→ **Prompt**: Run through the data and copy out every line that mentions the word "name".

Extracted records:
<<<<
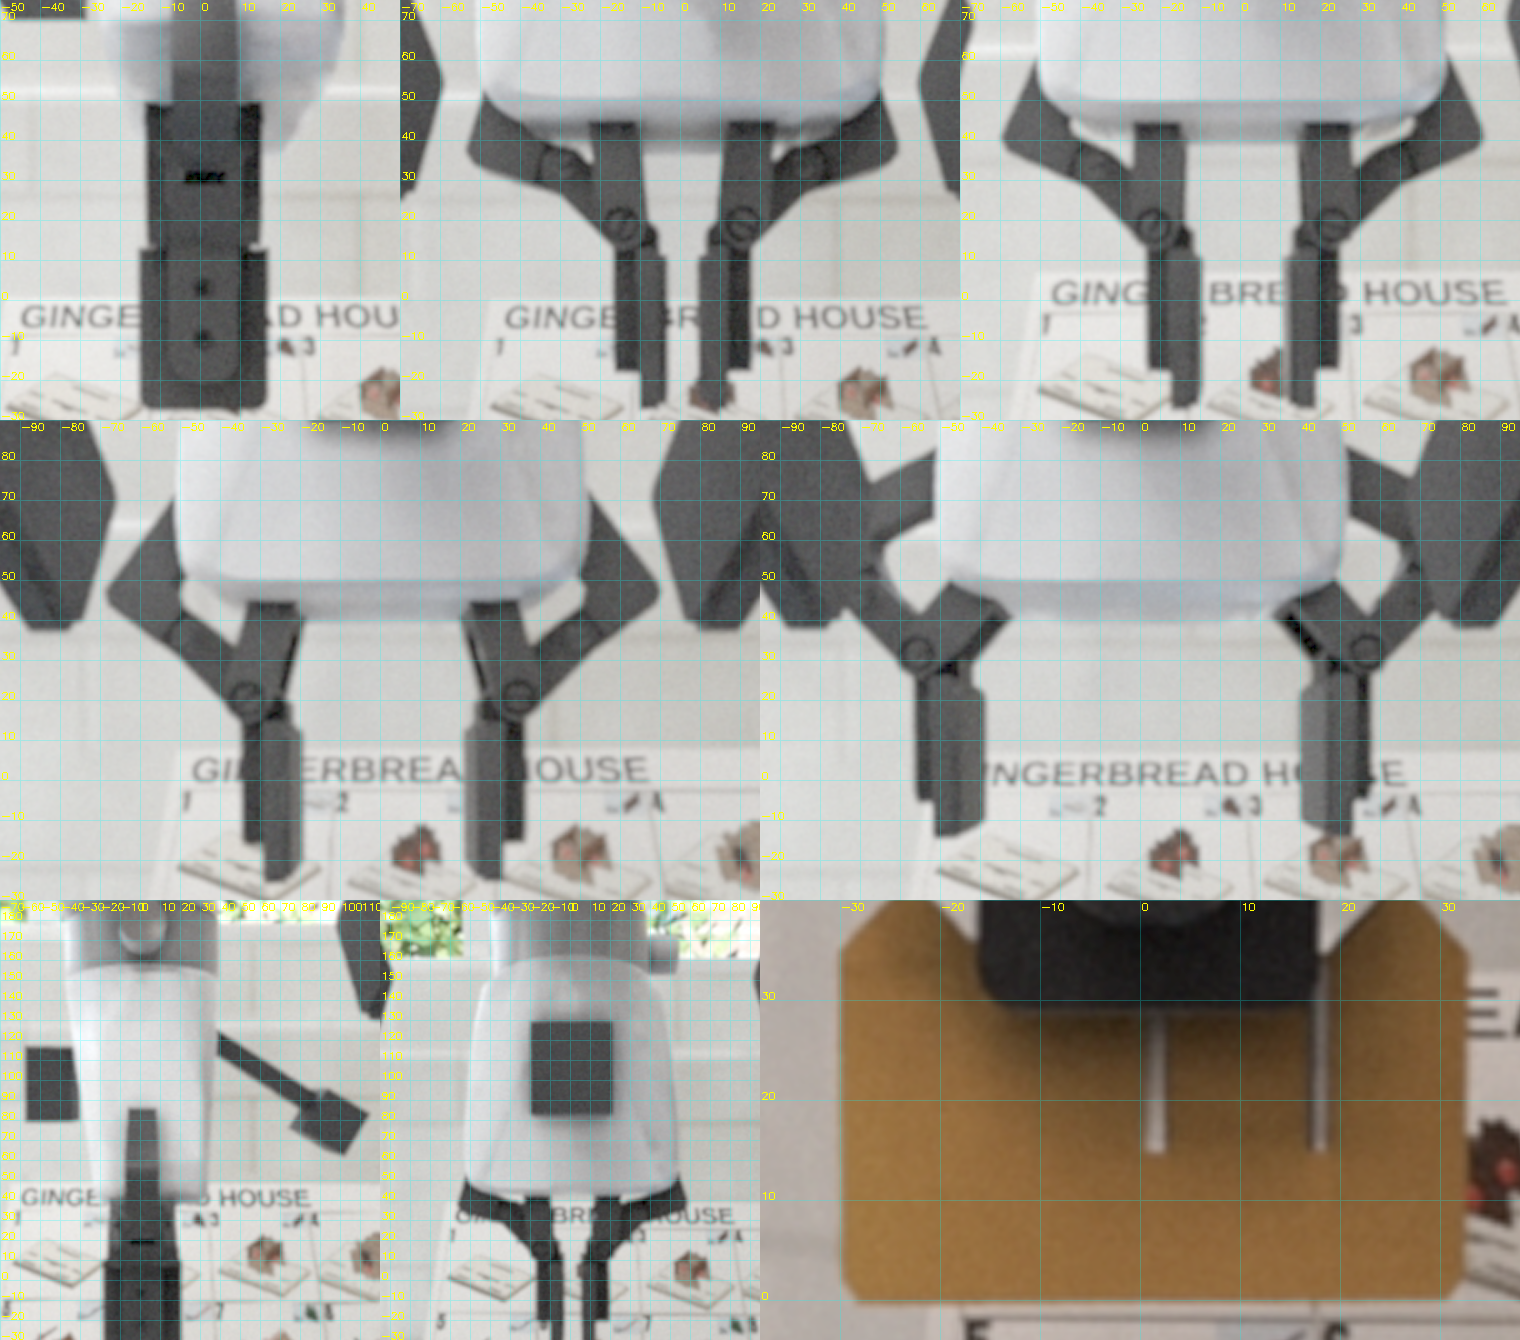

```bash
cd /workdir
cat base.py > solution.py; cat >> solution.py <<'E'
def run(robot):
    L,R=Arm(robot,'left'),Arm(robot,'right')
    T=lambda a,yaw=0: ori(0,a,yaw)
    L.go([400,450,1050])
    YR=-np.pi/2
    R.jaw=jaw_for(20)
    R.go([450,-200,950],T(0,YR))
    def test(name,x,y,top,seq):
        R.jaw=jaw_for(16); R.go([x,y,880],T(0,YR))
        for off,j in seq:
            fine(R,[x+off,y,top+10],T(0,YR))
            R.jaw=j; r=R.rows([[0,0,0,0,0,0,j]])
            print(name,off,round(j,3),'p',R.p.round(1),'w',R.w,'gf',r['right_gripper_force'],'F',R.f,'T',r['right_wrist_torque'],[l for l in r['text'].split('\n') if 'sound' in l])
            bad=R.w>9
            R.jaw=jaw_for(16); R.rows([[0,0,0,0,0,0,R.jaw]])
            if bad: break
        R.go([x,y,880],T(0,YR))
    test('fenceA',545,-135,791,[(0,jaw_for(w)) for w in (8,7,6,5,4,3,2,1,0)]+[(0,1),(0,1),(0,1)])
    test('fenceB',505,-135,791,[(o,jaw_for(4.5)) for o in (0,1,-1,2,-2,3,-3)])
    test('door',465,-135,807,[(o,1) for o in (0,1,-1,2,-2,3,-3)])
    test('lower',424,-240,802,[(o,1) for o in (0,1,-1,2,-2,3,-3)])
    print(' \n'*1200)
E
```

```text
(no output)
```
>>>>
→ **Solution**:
    def test(name,x,y,top,seq):
            print(name,off,round(j,3),'p',R.p.round(1),'w',R.w,'gf',r['right_gripper_force'],'F',R.f,'T',r['right_wrist_torque'],[l for l in r['text'].split('\n') if 'sound' in l])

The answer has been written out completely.